Here's an interesting article. Darryl Cagle, the author, attempts to classify humor by political persuasion. In some cases it's direct, but I'm most fascinated by his deductive approach:
Jay Leno is a liberal humorist. Jay walks down the street and gives everyday folks the opportunity to demonstrate how stupid they are, while Jay laughs at them. David Letterman is a conservative humorist. Dave treats everyday folks with respect, giving them the opportunity to laugh at how silly Dave is, as he has fruit dropped from a rooftop, or when he visits his stoic neighbor, Rupert Jee, at "Hello Deli," with another goofy contest. Both Leno and Letterman are funny. Liberals and conservatives can both be funny, but it is easier to be funny by laughing at others, rather than laughing with others. Most humorists take the easy road.
What's interesting here is that I agree with his observations but not his conclusion. I see Jay Leno as conceited and easy-going; I see David Letterman as troubled and self-deprecating. Leno is the ring master, marshaling entertainment for the crowd; Letterman is still, psychologically, a weatherman on local TV:

To be totally honest, I don't think I could say how either man votes. The article was written in 2005, but both Leno and Letterman are every bit as inscrutable now as they were then. For people who talk so much, it's amazing how hard it is to tell what they think. The only thing I can say for sure is that both men want very much to be Johnny Carson, and now, late in their careers, they have to admit they aren't. Which makes one wonder who Johnny Carson wanted to be. Everybody wants to be somebody, to wear the cape or the crown.

In politics, it can be said that virtually everybody would like to be able to think like Abraham Lincoln, quite possibly our greatest president. But who did he look up to? George Washington? Then who did Washington look up to? It's turtles all the way down. I think we look to the past because the symbols are more powerful than the facts - not just because of fuzzy history, but because the circumstances now aren't what they were then.

Much of what both the "diagram" cartoons in Cagel's post say are correct, but the key is inflection and context. The liberal doesn't think "people should pay more taxes" so that the money can be dumped into a hole somewhere; he has a reason. Maybe he wants to know where the Republicans are going to get the money to repave the roads from.

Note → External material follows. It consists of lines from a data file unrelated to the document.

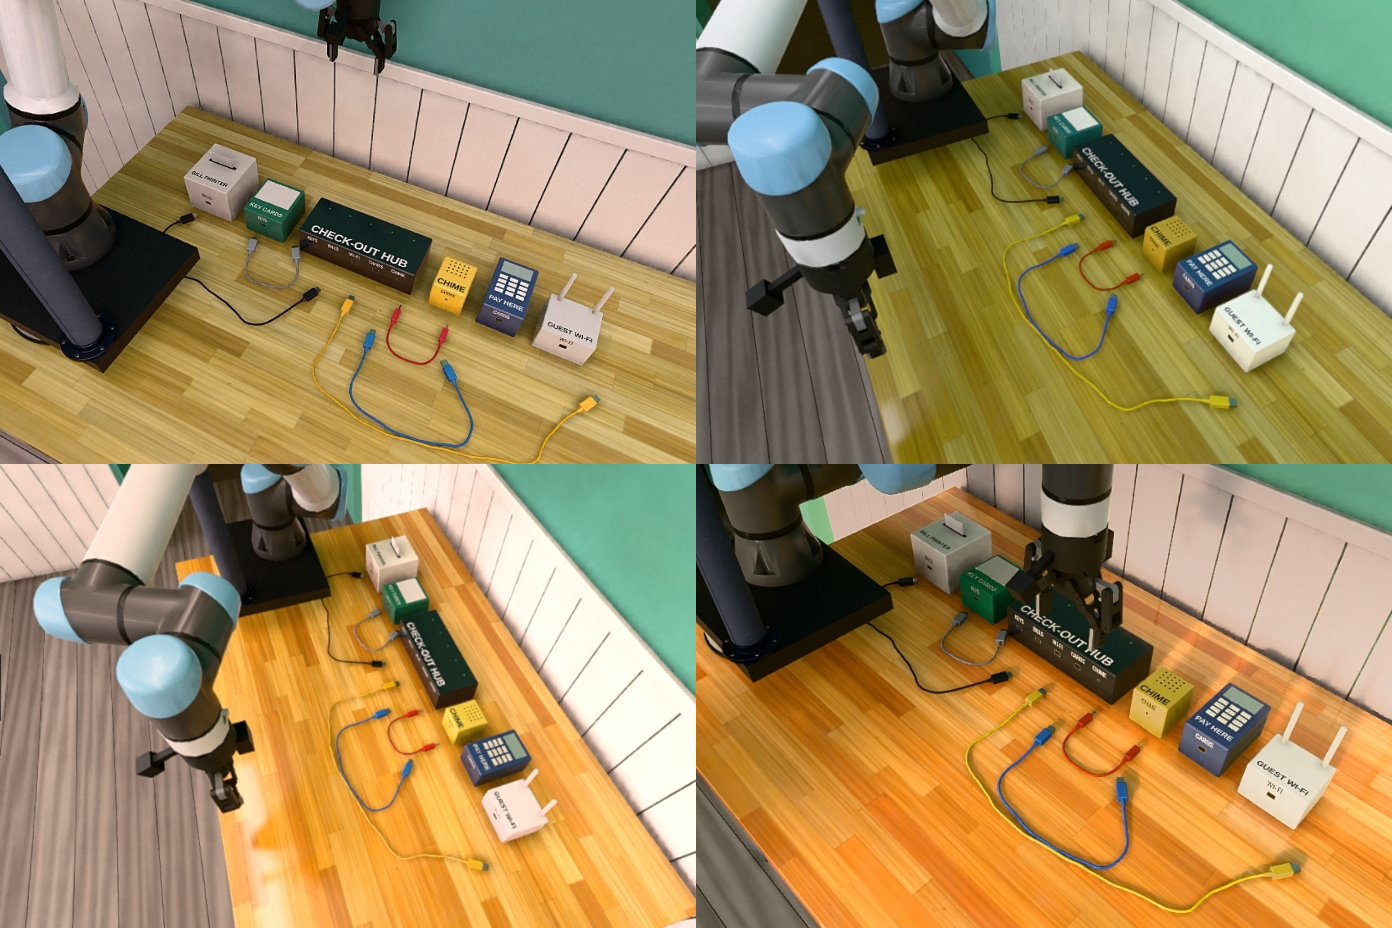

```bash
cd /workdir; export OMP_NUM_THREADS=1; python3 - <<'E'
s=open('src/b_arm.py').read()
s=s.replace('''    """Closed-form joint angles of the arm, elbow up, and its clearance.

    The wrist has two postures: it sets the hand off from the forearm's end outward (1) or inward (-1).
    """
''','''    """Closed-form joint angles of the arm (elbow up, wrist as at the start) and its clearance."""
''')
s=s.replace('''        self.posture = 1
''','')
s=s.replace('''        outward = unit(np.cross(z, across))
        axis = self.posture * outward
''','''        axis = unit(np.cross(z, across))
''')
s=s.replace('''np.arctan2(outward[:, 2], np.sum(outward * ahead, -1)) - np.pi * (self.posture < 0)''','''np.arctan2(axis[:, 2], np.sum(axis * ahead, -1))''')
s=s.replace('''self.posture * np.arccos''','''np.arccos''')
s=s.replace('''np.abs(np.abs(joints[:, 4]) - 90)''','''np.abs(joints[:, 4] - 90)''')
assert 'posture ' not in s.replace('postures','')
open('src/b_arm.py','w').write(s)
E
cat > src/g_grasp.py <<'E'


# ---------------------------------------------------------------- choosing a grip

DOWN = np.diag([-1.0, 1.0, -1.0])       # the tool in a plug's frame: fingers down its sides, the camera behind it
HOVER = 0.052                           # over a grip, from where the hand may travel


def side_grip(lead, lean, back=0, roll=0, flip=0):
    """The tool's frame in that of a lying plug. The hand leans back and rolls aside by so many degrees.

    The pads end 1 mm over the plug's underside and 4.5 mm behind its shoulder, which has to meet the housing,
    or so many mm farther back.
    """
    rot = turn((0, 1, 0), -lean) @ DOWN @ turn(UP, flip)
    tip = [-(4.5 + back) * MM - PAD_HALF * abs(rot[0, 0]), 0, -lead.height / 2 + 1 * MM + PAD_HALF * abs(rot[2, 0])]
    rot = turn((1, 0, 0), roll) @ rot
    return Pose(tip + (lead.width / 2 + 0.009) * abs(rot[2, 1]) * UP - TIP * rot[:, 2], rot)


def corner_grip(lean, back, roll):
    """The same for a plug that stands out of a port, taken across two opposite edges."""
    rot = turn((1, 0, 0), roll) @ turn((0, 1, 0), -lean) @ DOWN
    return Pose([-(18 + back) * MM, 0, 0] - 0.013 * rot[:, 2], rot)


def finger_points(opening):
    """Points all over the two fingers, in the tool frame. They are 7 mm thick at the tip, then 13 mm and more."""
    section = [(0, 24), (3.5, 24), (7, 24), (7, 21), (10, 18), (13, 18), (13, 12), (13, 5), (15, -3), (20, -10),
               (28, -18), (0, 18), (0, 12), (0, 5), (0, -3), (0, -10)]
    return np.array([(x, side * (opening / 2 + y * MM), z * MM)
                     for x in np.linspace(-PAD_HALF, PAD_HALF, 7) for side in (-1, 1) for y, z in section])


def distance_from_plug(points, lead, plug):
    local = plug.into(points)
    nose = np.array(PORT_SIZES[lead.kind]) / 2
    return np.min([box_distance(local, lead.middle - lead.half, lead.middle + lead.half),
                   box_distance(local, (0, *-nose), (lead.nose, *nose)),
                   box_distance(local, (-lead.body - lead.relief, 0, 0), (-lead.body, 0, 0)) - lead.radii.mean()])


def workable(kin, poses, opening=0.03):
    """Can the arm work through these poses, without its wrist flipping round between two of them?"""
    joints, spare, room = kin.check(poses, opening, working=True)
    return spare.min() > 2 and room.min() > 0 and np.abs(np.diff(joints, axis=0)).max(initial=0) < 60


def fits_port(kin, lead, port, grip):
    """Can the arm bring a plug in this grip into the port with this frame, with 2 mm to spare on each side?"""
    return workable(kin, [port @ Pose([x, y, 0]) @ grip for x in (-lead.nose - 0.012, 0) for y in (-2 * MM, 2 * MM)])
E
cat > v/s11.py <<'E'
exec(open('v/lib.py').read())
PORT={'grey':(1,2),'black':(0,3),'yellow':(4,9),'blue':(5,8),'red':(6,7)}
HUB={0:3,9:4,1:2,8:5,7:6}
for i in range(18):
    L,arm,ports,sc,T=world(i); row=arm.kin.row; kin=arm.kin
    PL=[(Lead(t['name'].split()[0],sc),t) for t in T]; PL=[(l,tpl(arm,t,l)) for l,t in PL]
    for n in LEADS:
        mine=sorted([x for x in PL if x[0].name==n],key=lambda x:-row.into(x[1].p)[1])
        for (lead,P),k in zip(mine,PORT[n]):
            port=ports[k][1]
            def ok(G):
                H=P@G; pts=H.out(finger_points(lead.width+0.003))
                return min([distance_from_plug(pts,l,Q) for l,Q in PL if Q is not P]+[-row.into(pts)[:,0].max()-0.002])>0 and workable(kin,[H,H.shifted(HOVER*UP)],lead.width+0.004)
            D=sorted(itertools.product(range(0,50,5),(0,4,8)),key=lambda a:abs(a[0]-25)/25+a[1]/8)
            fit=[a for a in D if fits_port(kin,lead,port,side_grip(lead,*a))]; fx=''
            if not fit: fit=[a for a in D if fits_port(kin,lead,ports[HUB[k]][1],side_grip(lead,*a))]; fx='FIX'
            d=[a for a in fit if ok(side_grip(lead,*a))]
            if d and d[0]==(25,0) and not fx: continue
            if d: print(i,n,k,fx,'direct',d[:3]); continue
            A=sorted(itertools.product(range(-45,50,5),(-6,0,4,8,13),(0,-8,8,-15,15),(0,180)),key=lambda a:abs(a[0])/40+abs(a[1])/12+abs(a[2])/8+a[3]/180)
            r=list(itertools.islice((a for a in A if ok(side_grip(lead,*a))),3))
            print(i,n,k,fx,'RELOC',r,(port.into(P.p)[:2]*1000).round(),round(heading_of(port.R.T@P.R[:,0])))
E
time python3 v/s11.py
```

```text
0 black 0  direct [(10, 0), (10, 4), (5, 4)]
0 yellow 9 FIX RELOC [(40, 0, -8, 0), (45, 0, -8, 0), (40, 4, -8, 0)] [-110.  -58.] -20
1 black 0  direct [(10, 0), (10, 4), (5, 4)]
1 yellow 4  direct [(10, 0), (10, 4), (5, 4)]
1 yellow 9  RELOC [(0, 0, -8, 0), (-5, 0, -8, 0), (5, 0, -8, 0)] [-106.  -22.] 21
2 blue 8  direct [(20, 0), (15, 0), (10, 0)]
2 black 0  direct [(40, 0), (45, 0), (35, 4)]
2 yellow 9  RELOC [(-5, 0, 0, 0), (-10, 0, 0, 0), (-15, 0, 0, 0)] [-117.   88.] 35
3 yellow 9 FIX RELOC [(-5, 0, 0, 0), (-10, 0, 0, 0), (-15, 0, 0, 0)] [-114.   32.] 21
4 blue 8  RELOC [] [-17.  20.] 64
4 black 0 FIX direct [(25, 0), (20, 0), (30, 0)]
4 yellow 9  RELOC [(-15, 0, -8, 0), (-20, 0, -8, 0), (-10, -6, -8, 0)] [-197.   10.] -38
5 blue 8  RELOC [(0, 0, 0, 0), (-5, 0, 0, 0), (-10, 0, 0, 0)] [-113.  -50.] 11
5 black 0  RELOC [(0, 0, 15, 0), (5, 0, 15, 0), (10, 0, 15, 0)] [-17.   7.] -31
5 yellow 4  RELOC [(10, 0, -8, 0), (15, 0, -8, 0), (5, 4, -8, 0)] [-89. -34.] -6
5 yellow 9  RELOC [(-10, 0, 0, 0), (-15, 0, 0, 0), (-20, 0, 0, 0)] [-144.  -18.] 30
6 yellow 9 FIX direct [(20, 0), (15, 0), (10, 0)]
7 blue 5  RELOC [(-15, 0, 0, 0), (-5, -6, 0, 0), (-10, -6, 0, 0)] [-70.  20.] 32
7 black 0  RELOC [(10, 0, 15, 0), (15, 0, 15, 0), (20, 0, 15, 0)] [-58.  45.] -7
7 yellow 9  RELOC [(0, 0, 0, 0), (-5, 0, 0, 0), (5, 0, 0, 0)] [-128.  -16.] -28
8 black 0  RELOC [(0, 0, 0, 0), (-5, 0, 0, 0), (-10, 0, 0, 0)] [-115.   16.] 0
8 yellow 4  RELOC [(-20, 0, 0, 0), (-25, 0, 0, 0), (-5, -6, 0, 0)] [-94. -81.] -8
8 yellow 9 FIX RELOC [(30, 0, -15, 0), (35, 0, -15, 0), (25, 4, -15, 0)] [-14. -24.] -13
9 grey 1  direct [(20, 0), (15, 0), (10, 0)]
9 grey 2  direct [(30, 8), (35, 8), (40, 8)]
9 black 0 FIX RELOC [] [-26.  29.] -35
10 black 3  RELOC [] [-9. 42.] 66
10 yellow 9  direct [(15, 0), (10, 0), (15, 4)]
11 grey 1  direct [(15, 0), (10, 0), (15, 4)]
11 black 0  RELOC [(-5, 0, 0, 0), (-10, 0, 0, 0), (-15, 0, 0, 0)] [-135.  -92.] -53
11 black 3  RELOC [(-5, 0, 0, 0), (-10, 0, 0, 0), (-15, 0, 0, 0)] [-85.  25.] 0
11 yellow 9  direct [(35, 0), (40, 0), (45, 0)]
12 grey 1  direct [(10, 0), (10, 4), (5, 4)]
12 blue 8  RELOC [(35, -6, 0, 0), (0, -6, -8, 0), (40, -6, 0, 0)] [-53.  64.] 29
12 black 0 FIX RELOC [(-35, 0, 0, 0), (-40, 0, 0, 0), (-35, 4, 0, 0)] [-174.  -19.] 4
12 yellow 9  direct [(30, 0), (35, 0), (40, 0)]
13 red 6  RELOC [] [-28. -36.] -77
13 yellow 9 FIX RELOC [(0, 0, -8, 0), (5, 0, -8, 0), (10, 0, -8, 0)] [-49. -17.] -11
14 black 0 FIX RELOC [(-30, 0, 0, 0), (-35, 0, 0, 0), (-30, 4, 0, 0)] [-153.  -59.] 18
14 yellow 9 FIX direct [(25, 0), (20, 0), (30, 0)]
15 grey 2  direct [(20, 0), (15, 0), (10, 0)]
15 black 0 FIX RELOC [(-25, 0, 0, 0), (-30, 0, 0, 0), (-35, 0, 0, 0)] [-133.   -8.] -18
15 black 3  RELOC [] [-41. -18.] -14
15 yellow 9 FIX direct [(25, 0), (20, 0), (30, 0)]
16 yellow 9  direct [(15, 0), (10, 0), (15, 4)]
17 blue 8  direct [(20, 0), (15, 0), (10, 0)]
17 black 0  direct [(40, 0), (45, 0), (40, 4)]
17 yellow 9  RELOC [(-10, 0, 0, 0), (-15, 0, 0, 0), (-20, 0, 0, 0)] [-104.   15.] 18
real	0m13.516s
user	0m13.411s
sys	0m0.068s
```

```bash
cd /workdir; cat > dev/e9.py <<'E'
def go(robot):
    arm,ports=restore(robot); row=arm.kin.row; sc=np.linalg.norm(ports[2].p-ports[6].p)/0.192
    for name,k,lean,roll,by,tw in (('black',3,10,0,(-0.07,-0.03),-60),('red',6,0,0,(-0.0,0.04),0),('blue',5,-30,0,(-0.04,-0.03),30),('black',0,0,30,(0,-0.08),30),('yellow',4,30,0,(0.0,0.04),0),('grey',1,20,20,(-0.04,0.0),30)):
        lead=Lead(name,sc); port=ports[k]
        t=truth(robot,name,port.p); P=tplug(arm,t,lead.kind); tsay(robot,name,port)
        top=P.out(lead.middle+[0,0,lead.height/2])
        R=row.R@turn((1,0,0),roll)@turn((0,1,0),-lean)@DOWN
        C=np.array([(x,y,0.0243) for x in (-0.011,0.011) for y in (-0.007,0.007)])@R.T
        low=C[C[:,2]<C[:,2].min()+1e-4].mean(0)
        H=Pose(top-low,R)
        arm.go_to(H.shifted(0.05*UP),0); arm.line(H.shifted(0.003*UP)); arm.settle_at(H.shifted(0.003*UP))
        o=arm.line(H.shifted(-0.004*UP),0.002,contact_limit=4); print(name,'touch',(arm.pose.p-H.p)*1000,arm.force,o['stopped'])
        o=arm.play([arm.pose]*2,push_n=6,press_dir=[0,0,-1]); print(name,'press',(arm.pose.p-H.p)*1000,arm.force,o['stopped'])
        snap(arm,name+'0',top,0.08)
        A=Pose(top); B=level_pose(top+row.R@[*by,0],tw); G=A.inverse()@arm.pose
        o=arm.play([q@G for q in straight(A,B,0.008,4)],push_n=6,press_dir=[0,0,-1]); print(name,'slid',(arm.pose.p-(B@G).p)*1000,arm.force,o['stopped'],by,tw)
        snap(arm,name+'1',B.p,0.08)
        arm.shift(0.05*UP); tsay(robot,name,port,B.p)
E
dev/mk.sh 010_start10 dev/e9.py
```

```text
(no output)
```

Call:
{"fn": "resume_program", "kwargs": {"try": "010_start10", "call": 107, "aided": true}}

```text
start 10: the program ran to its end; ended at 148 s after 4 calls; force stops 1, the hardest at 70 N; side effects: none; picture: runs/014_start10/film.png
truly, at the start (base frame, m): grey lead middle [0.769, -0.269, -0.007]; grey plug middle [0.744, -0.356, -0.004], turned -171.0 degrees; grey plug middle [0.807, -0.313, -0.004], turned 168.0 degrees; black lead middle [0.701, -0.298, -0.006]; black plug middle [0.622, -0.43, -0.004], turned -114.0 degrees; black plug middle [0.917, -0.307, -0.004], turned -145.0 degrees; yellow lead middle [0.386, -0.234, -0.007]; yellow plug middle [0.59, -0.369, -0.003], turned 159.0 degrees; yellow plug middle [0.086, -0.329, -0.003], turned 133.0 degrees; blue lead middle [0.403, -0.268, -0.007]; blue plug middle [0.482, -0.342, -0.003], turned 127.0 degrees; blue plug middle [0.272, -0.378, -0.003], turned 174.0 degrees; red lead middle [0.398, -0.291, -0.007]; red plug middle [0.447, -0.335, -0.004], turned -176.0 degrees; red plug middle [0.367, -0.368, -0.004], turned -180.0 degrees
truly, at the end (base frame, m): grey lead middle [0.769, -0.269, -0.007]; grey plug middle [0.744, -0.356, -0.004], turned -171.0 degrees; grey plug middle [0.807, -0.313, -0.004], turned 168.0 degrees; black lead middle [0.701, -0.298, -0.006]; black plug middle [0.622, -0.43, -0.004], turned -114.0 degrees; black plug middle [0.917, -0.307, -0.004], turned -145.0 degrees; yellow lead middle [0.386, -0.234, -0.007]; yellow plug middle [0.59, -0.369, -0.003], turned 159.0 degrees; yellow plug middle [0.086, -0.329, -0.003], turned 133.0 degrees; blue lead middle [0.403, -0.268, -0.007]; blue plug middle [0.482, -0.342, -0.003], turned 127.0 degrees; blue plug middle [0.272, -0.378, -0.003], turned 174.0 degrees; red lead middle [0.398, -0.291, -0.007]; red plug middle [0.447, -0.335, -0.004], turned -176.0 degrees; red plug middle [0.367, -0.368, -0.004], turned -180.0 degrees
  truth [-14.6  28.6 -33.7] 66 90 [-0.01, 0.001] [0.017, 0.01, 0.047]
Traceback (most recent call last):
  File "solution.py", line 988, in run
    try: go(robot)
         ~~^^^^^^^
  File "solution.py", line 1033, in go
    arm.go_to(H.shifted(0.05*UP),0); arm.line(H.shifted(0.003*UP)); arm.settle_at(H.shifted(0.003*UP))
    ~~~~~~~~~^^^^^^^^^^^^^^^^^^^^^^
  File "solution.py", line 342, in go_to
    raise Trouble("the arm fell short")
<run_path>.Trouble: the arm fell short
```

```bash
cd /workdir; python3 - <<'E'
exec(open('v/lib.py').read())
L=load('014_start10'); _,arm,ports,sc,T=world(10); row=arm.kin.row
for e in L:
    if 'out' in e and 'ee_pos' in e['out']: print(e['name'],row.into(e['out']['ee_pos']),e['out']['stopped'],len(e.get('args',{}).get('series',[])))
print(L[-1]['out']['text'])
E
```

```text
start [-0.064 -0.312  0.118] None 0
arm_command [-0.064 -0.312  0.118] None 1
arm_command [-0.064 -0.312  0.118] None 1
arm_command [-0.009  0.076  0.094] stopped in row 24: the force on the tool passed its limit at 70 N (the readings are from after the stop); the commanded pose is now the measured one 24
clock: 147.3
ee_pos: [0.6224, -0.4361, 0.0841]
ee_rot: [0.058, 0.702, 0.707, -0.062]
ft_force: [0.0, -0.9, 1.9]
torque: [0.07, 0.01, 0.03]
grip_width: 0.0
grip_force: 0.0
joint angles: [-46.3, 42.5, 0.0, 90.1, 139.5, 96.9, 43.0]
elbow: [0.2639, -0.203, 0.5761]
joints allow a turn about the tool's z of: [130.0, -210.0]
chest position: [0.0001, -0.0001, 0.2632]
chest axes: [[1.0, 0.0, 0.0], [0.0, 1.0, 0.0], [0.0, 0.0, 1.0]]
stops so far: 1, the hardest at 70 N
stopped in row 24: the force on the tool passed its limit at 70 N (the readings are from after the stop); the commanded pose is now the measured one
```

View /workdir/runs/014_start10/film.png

Likewise, the Republican doesn't think that it's okay to expand government when you're a Republican just because you're a Republican; he just trusts Republicans to expand government when necessary, and for the right reasons - reasons he believes in.

The truth is that no ideology is going to be a cure-all, and both sides know it but they don't tell each other because they fear doing so would portray them as weak. As a result, the two sides are essentially wearing masks around each other - which reinforces their mistrust.

That leads us here. As Sean Munson attempts to show in a chart the lone commenter described as "pretty," bloggers tend to talk with people who think like them. In the age of the Internet, it's possible to narrow your focus market to a degree not possible before, for two reasons. One, it's cheaper to run a blog than anything else - Blogger, for instance, is free - and two, it's easier to search. At the very height of broadcast analog television, there were only 83 channels to go around, with each one confined to a market as large as the broadcast tower could reach.

This, in turn, led first to hegemony (due to cost, it was easier for local stations to ally themselves with either ABC, NBC or CBS than produce all of their own material) and then to neutrality, as each station tried to wring the maximum number of viewers from the people living inside the broadcast range of the transmitter. It was quite simply more cost-effective to try and appeal to both liberals and conservatives than to pick one side. And that, I think, is why Leno and Letterman are so opaque. They're zeitgeist jockeys, riding popular opinion from one day to the next. It's good business.

That's what troubles me about blogging. I can reach any computer with internet access anywhere in the world, for free, so I can say exactly what I think with no moderators at all.

That's not a power every human being should have. It may well not be a power I should have.